Also in the context of public policy the firms' Open Source activities are of importance. If commercial firms produce Open Source software alongside their proprietary software, a strict distinction between the "commercial world" and the "free world", as it can sometimes be seen in the public policy debate, might not be sensible. Rather one would have to ask, whether commercial firms produce the socially optimal amount of Open Source software, just like economics asks whether firms engage in a socially optimal amount of basic research. Even if one comes to the conclusion that this amount is sub-optimal, one has to take firms' behaviour into account when designing policy measures intended to foster the use of Open Source software.

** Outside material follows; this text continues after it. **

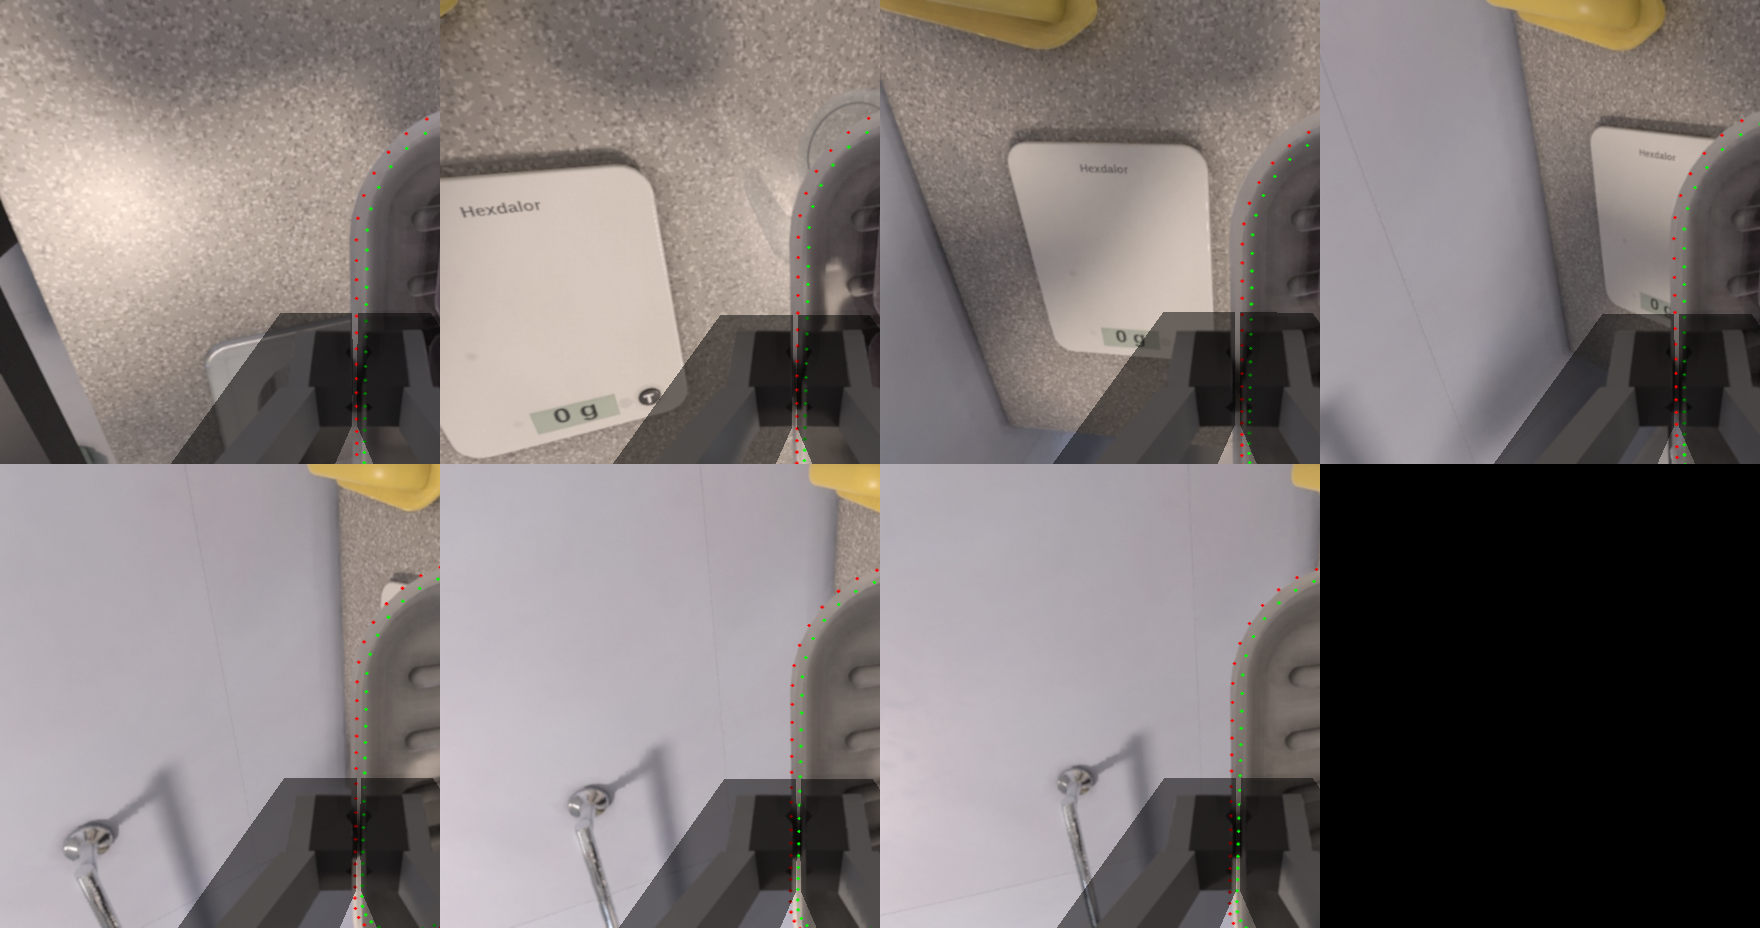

In the remainder of this paper, we will proceed as follows. Section two discusses the engagement of the world's 25 largest software companies in OS activities. Section three groups these activities. This analysis forms the basis for the subsequent work. Section four discusses the motivation(s) behind the companies' engagement in OS development using analogies for similar activities from economic theory. This framework is also used to discuss which policy and regulation activities influence the companies' behaviour and which conclusions can be drawn for government bodies and regulatory authorities. Section five concludes.

Part II B: Open Source Software in the Public Sector: Implementation and Policy Directives within the European Union

This paper describes the current practices, policies, and implementation strategies of governmental organizations within the European Union. We will thereby concentrate on the different incentives, pros and cont, as well as on possible and actual stumbling blocks for the replacement of proprietary software. We describe the current situation concerning open source software within the European Union. Towards the end of the paper recommendations are elaborated for a better realization of political aims in the context of open source software.

The paper concentrates on the direct impact of government policies and regulatory environments on the use and development of OS/F software, as well as the implications of the growing OS/FS phenomenon on policy and regulation. In the following we will summarize and update reviewed literature, as well as analyze the findings relating to policy and regulatory issues in the survey, interviews and interaction with OS/FS and commercial software developers as well as government, regulatory and other policy-making bodies.

This paper is structured in three parts: The first part will analyze why open source is content of the political discussion: What is the societal benefit of open source? Are there reasons for governments to support the dissemination of open source software and why should this not be left over to market forces? We will analyze to what extend governmental institutions should or should not use open source software to fulfill their public functions and responsibilities.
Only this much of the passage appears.